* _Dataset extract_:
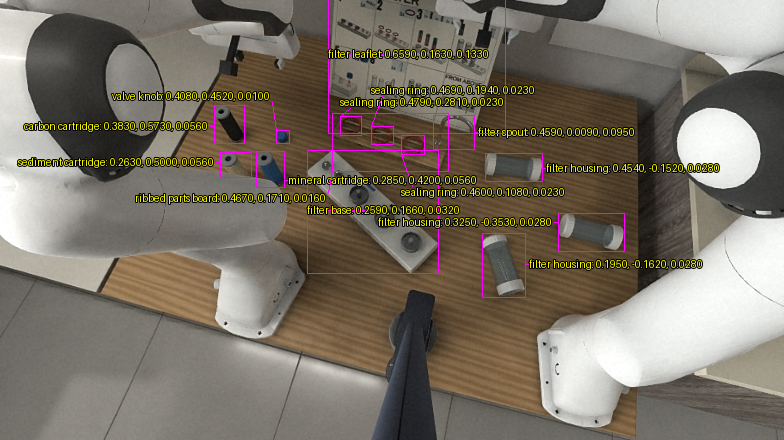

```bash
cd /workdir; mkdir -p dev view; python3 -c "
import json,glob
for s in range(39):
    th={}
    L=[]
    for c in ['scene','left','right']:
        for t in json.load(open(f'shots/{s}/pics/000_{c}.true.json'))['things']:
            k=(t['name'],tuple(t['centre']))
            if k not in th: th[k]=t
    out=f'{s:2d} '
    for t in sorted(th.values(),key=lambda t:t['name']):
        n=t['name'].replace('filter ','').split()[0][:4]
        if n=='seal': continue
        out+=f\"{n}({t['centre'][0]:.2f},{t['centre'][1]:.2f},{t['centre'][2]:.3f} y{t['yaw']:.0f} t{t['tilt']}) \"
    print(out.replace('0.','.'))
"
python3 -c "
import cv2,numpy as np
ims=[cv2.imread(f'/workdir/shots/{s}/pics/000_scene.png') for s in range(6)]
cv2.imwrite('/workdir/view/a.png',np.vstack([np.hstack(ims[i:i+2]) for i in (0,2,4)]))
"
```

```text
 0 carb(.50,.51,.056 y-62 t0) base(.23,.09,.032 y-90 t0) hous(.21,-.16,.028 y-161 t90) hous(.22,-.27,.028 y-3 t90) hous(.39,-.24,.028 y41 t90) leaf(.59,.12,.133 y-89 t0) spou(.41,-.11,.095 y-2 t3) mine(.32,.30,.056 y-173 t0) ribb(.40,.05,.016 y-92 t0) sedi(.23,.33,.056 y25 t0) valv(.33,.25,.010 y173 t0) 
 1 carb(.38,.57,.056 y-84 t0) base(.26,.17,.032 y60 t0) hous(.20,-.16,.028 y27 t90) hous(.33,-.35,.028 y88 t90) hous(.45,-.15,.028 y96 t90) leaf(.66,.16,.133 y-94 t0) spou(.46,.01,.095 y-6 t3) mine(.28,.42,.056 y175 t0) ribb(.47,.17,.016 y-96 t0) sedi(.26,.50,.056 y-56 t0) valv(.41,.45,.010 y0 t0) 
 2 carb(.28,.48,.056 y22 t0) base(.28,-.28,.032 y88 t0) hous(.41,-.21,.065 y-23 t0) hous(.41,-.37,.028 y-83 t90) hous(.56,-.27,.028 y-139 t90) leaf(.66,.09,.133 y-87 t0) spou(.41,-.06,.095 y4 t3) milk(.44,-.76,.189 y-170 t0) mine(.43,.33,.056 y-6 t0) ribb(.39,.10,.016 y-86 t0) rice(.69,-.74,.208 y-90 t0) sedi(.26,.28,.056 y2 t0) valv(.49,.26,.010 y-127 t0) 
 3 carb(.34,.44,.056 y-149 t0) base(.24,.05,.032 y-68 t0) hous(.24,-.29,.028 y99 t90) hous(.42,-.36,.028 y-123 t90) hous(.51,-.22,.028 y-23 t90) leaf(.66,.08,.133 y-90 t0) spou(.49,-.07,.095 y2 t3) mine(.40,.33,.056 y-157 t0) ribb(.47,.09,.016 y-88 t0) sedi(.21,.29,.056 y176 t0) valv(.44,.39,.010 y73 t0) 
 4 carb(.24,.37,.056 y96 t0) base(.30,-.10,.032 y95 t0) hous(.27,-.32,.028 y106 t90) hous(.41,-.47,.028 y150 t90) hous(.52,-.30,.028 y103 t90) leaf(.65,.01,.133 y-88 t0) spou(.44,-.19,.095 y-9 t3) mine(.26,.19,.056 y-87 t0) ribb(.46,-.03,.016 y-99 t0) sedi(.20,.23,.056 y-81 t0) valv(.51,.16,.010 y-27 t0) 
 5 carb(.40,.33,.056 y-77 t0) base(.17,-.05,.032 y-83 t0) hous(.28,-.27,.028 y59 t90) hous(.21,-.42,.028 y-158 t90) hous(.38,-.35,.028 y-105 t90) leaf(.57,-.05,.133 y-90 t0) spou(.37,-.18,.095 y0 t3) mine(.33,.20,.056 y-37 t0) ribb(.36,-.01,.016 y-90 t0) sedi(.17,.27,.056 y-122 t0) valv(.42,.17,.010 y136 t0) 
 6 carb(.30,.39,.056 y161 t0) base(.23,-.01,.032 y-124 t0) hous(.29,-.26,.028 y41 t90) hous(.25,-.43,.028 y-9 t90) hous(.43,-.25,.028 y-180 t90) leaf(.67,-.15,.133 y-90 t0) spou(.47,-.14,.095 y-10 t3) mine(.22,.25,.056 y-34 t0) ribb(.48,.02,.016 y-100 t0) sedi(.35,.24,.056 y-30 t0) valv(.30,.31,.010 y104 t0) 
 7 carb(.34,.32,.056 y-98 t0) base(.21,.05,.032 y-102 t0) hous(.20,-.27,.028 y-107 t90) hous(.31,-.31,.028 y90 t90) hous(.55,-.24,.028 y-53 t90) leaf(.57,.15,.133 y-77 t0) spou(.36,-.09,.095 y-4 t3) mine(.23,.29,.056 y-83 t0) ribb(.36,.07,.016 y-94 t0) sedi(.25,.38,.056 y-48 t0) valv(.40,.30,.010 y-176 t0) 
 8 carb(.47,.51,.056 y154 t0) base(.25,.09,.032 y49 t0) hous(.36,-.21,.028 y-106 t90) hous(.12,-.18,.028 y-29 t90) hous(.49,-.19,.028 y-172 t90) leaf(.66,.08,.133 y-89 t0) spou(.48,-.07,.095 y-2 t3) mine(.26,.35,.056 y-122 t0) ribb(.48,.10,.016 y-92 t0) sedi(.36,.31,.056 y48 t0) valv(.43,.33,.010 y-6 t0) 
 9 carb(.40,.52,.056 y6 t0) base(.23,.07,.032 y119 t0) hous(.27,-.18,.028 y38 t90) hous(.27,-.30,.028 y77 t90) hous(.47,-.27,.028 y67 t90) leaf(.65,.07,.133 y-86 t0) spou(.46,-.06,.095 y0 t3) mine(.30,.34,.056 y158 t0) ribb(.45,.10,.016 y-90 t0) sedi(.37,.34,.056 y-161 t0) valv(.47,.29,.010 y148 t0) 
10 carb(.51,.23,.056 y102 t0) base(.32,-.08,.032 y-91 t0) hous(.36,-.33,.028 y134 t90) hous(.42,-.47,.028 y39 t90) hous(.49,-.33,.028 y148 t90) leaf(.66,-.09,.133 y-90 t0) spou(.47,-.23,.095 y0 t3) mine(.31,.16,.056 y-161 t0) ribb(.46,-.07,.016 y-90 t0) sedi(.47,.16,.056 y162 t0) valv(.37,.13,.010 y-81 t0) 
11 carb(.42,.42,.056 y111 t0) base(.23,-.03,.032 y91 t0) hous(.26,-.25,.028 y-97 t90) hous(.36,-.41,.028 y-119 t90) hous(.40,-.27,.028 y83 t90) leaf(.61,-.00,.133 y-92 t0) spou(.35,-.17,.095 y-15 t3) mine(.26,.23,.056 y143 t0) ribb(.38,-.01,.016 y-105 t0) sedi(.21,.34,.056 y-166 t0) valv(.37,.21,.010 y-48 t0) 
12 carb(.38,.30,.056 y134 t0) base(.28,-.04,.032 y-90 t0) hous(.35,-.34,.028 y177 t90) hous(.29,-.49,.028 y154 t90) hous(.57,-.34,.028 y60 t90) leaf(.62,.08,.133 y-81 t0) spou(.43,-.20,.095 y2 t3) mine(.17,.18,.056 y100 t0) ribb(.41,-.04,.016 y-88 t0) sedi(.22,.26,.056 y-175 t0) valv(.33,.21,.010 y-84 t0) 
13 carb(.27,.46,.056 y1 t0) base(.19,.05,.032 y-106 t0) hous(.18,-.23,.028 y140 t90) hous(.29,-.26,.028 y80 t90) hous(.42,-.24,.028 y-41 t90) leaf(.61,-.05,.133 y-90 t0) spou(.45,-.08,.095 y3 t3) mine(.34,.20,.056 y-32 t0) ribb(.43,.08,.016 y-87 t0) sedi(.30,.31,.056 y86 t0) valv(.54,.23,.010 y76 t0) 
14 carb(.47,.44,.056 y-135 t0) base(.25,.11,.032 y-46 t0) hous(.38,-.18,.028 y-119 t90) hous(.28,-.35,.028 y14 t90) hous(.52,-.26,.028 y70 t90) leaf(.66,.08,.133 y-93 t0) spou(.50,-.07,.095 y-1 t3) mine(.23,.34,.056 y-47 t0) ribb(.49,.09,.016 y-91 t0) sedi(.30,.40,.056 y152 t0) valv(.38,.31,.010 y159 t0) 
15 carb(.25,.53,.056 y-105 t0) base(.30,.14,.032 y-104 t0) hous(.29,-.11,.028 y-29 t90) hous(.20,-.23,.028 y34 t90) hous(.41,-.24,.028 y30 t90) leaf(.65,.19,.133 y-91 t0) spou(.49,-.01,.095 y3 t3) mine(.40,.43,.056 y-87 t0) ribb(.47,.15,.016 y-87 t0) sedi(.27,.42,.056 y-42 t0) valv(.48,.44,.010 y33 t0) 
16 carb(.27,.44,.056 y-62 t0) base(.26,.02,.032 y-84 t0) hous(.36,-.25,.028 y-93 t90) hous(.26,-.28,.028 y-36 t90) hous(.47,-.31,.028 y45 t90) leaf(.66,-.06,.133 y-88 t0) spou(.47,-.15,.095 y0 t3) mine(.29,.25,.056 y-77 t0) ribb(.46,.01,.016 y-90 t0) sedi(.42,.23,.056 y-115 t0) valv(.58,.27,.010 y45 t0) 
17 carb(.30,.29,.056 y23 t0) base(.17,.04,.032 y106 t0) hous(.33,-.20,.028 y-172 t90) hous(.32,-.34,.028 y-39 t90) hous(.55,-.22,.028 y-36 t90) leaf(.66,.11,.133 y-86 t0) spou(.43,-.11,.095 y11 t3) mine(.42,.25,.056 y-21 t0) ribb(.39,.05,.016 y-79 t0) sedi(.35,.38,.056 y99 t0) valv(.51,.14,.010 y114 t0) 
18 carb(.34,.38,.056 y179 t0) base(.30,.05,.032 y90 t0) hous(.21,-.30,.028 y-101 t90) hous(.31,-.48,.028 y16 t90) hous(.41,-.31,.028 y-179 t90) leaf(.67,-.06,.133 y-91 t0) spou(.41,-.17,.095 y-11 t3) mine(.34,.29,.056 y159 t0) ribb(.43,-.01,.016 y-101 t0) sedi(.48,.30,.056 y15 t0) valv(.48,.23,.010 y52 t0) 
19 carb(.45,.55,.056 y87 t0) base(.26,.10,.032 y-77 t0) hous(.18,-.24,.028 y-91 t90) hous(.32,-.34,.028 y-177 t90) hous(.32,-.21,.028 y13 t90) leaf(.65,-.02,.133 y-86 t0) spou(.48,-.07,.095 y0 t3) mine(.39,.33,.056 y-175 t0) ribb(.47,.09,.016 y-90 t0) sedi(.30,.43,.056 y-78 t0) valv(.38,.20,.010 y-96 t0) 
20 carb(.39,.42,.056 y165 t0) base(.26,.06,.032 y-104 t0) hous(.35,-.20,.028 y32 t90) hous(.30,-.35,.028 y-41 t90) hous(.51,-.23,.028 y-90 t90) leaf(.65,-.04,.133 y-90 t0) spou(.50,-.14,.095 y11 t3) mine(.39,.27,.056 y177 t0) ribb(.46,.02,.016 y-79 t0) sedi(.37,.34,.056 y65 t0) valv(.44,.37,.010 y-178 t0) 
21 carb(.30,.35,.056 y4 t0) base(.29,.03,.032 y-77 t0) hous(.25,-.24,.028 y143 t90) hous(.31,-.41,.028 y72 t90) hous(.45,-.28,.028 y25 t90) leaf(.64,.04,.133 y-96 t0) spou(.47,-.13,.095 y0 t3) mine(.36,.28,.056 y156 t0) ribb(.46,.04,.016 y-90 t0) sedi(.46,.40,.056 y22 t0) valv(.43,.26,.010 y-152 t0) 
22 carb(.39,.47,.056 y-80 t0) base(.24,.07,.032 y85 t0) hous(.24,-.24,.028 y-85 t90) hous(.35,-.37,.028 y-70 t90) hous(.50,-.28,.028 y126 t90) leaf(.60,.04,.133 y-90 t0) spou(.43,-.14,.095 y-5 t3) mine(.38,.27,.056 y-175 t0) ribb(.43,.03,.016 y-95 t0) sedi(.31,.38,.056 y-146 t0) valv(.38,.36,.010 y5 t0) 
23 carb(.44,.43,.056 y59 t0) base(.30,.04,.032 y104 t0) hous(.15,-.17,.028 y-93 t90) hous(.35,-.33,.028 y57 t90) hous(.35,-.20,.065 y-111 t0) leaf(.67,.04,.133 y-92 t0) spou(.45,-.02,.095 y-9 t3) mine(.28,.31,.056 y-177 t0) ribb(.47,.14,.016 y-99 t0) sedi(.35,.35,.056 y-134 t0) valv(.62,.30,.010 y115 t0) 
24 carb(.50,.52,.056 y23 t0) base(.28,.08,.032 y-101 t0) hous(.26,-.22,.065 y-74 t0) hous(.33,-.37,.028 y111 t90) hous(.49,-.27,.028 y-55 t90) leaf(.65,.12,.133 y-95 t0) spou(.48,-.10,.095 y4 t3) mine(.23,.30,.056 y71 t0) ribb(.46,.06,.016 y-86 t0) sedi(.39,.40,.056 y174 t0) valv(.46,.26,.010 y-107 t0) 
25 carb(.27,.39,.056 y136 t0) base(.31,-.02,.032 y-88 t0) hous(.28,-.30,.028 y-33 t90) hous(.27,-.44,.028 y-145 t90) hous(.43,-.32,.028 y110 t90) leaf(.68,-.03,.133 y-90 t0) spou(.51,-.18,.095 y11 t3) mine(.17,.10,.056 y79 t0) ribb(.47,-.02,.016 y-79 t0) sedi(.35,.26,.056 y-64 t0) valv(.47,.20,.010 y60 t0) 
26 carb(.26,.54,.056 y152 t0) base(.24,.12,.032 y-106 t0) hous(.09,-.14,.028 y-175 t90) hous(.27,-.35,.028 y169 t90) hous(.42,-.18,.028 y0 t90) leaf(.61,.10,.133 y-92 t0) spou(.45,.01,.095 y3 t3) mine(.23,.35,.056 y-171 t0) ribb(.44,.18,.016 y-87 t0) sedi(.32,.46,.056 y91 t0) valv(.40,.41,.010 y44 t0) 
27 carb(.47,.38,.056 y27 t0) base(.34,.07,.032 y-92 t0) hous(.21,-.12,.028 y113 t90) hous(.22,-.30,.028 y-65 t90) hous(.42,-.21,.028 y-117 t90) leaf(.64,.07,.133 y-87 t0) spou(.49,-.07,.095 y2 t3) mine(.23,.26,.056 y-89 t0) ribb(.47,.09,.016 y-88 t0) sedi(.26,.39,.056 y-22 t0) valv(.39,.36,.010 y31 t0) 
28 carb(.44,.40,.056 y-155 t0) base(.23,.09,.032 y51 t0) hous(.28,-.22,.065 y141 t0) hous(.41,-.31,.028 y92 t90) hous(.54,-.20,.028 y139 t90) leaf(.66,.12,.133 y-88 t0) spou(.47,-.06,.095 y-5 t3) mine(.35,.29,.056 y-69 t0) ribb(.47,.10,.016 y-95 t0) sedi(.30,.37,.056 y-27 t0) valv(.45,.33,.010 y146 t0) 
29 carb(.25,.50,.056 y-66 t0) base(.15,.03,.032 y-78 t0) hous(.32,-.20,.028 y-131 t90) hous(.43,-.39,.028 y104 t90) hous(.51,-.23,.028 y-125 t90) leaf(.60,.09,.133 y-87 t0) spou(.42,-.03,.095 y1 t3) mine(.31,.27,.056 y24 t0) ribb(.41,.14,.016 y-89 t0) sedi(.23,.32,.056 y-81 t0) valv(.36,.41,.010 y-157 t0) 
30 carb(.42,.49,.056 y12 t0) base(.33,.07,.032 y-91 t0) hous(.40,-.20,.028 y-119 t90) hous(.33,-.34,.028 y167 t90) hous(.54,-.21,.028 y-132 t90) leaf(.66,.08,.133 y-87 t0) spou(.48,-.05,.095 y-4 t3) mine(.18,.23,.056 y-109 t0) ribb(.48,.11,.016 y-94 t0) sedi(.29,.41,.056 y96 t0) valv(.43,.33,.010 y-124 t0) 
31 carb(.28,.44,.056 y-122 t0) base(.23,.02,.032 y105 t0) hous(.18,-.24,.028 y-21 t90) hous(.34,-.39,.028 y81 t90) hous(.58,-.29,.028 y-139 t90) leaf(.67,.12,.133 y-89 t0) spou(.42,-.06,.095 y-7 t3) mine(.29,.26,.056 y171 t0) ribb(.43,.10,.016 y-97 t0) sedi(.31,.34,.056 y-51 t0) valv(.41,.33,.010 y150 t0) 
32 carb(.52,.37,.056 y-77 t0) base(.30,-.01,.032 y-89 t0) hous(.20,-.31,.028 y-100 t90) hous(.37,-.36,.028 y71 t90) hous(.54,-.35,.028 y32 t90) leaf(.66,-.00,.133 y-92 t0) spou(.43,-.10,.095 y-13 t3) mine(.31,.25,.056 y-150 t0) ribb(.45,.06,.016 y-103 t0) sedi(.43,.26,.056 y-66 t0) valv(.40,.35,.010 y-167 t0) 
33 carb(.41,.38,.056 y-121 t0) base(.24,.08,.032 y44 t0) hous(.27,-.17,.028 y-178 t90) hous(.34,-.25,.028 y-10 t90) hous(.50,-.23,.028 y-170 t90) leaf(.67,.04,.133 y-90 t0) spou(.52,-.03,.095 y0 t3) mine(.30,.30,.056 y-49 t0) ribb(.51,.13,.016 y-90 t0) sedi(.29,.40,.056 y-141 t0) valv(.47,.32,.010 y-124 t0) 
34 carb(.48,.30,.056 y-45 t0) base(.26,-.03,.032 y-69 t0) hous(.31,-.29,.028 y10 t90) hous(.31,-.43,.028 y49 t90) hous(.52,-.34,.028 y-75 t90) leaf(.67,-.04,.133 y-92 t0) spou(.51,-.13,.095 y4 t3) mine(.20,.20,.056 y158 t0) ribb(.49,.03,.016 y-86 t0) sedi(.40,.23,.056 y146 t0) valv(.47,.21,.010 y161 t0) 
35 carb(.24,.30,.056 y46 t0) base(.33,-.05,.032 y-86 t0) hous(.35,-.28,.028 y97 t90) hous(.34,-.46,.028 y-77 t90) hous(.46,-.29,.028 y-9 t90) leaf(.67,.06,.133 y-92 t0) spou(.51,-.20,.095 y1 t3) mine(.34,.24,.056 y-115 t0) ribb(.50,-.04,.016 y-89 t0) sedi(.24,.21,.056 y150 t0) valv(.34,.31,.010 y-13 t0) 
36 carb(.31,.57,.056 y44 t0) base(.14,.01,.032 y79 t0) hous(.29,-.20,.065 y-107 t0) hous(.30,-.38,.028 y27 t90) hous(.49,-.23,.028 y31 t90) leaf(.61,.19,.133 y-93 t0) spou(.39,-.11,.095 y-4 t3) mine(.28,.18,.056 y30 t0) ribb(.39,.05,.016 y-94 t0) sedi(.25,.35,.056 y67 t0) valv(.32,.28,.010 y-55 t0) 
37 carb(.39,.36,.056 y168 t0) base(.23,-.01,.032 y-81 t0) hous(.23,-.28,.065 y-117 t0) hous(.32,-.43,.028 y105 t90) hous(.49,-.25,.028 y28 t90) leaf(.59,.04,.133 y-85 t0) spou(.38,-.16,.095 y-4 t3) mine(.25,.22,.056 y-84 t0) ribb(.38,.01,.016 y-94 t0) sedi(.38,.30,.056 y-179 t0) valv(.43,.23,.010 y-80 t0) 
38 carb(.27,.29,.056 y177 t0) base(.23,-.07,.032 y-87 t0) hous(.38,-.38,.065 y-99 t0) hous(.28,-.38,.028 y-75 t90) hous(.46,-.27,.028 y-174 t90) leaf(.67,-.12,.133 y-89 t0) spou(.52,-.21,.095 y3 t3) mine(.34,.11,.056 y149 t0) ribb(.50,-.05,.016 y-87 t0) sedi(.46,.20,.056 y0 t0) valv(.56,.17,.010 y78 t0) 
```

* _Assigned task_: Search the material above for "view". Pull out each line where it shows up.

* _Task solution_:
cd /workdir; mkdir -p dev view; python3 -c "
cv2.imwrite('/workdir/view/a.png',np.vstack([np.hstack(ims[i:i+2]) for i in (0,2,4)]))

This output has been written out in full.